A Tip of the hat to Mark Twain

Hello friends,

I’d like to take this moment to tip my hat to Samuel Clemmons, perhaps better known as Mark Twain.  I just finished watching a documentary about his life, by Ken Burns, and though I knew bits and pieces about his humble beginnings, his liberal outreach, and the many tragedies that surrounded him, this film gave a new realization of his life; and what affected me most was his constant criticism of humanity (particularly western society), but how, though he chastened society for its countless hypocrisies, I always feel a hint of hope for humanity through individual humans; with individual acts of love.  In a beautiful moment near the conclusion of The Adventures of Huckleberry Finn, we find Huck with a great dilemma: Jim is a runaway slave getting ready to steal his wife and child from a slave owner; if Huck doesn’t turn him in to the authorities, the common belief at the time was that he would be risking eternal damnation, yet here is Huck’s thought process, as revealed in the story:

“And got to thinking over our trip down the river; and I see Jim before me all the time: in the day and in the night-time, sometimes moonlight, sometimes storms, and we a-floating along, talking and singing and laughing. But somehow I couldn’t seem to strike no places to harden me against him, but only the other kind. I’d see him standing my watch on top of his’n, ’stead of calling me, so I could go on sleeping; and see him how glad he was when I come back out of the fog; and when I come to him again in the swamp, up there where the feud was; and suchlike times; and would always call me honey, and pet me, and do everything he could think of for me, and how good he always was; and at last I struck the time I saved him by telling the men we had smallpox aboard, and he was so grateful, and said I was the best friend old Jim ever had in the world, and the only one he’s got now; and then I happened to look around and see that paper.

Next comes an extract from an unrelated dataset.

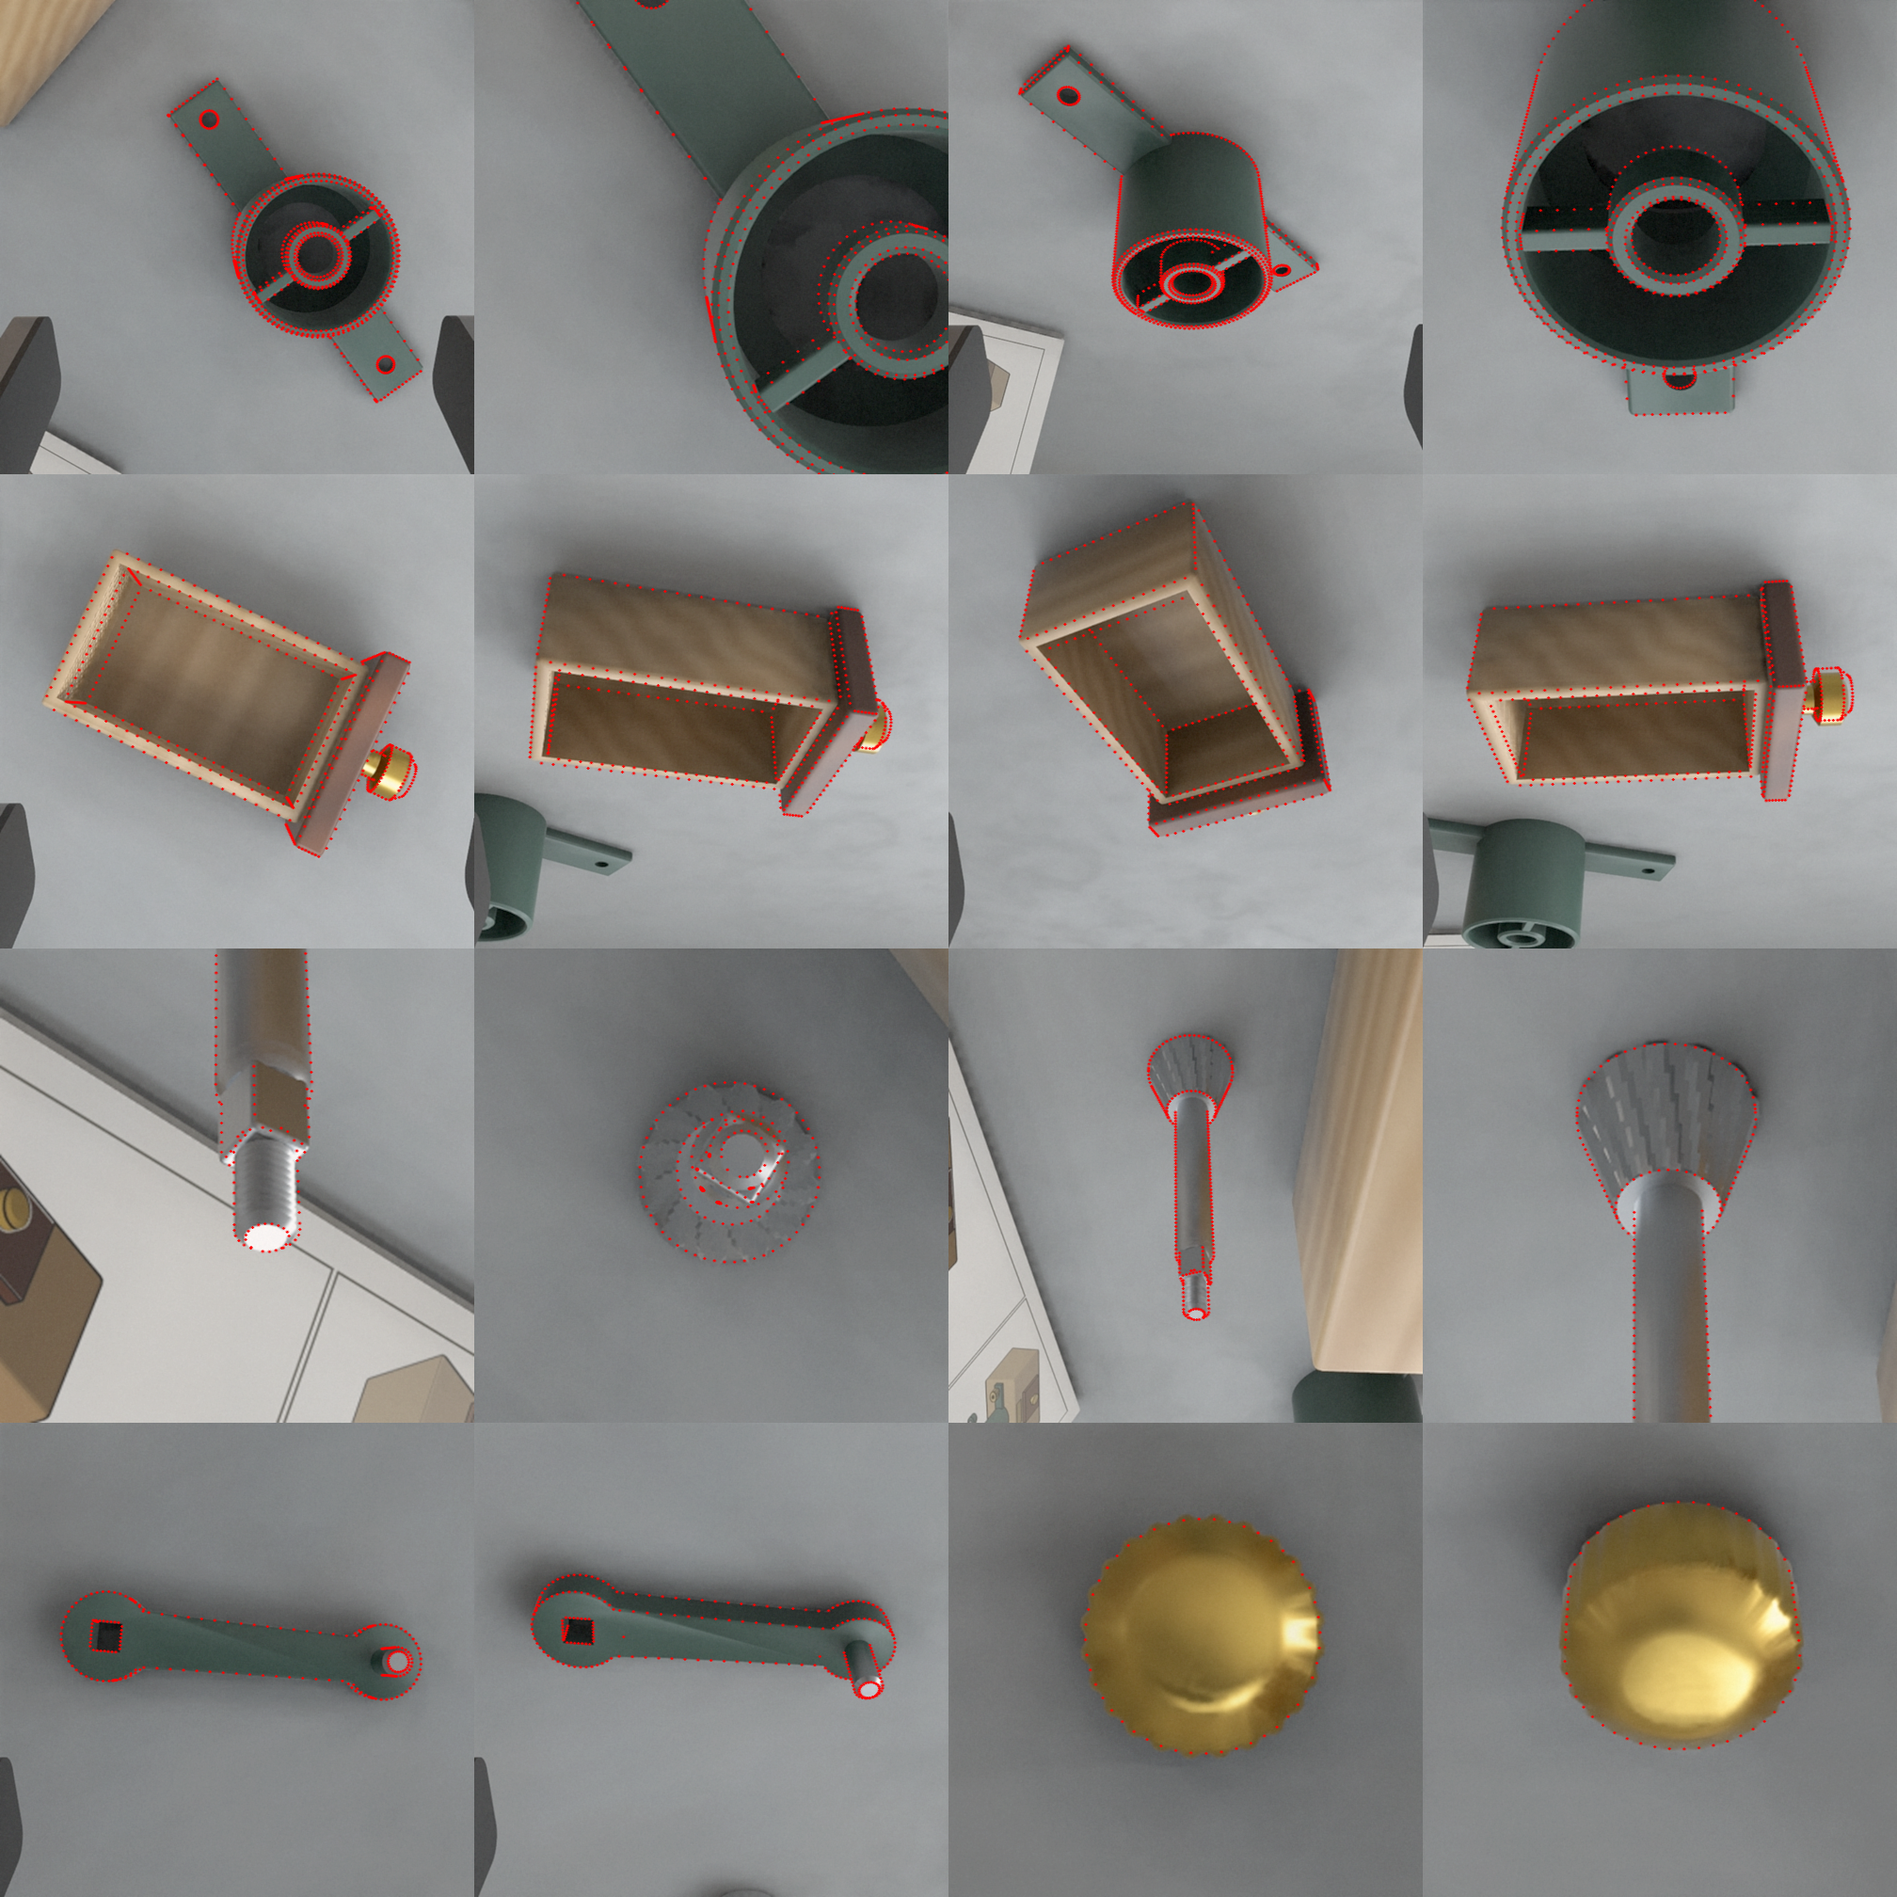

It was a close place. I took it up, and held it in my hand. I was a-trembling, because I’d got to decide, forever, betwixt two things, and I knowed it. I studied a minute, sort of holding my breath, and then says to myself:

“All right, then, I’ll go to hell” - and tore it up.”

-The Adventures of Huckleberry Finn

Here Twain shows how, if a person uses the reason they are granted with, they can come to a moral, humane conclusion as to how to act.  I feel Twain’s work is particularly important in today’s culture, as we are assaulted by fallacious rhetoric from both sides of the (supposedly) two party system we are mired in; we cannot forget that we are all human, no matter where we live: be it Pennsylvania, Tennessee, Iraq, or anywhere else.

I hold Twain to be a master storyteller because, through his writings and (perhaps more importantly) his lectures, he was able to communicate with the common person of the world.  He was hailed as “The Funniest Man in America,” but he used his, sometimes sorrowful, humor to teach and show the dangers we often are seduced into believing.

Mark Twain was not only a master author and creator of tales, but he was also a man who took it upon himself to argue for humanity.  Let us not let the passion he had, a passion I sometimes feel bubbling beneath the surface of so many people, fade away.  This is not a call for you to stand upon a soap box and shout out your logical thoughts to the world (though I support that passion); instead this is a reminder that we must all be critical of any political and/or social rhetoric that is thrown our way; I hope that we all (myself included) can take the time to examine what we are told to believe, and see this coincides with a basic human respect; that we have the strength, when faced with what seems an immoral choice dictated by society, to be as Huck and say, “If that is my choice, to blindly follow what I am told or to go to hell, alright then, I’ll go to hell.”

That’s my passionate stance for the night.  I don’t intend to be preachy, but those are my thoughts for the night.  Thank you for reading.